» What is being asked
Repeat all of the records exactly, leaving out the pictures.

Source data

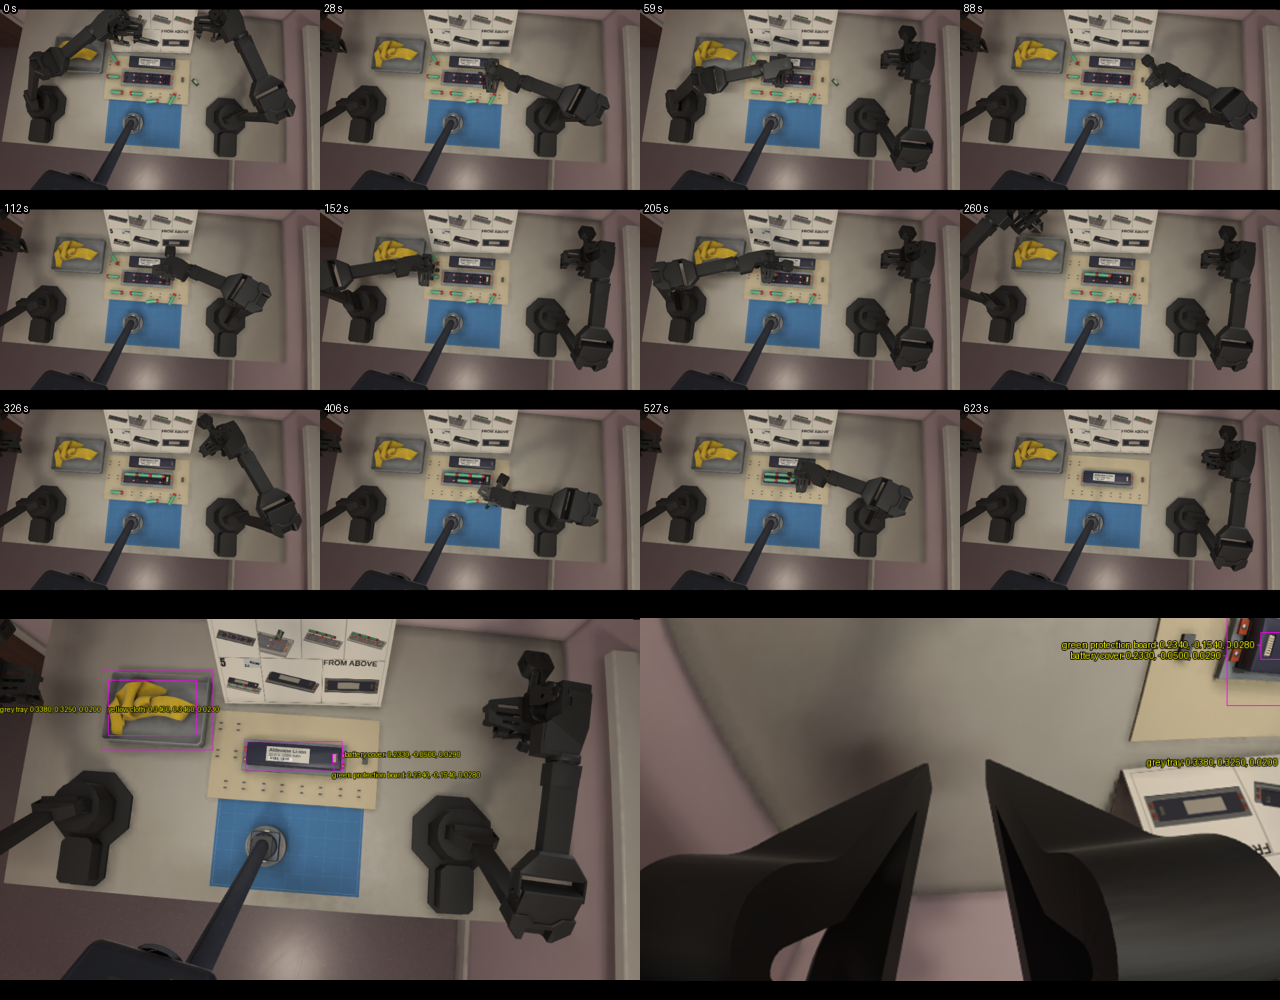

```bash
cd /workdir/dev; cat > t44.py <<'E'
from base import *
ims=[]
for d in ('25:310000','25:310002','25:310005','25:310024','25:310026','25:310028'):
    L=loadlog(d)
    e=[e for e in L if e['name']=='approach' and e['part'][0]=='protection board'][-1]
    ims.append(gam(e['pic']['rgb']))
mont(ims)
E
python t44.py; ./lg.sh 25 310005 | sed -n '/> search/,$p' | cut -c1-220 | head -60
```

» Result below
```bash
cd /workdir/dev; cat > t44.py <<'E'
from base import *
ims=[]
for d in ('25:310000','25:310002','25:310005','25:310024','25:310026','25:310028'):
    L=loadlog(d)
    e=[e for e in L if e['name']=='approach' and e['part'][0]=='protection board'][-1]
    ims.append(gam(e['pic']['rgb']))
mont(ims)
E
python t44.py; ./lg.sh 25 310005 | sed -n '/> search/,$p' | cut -c1-220 | head -60
```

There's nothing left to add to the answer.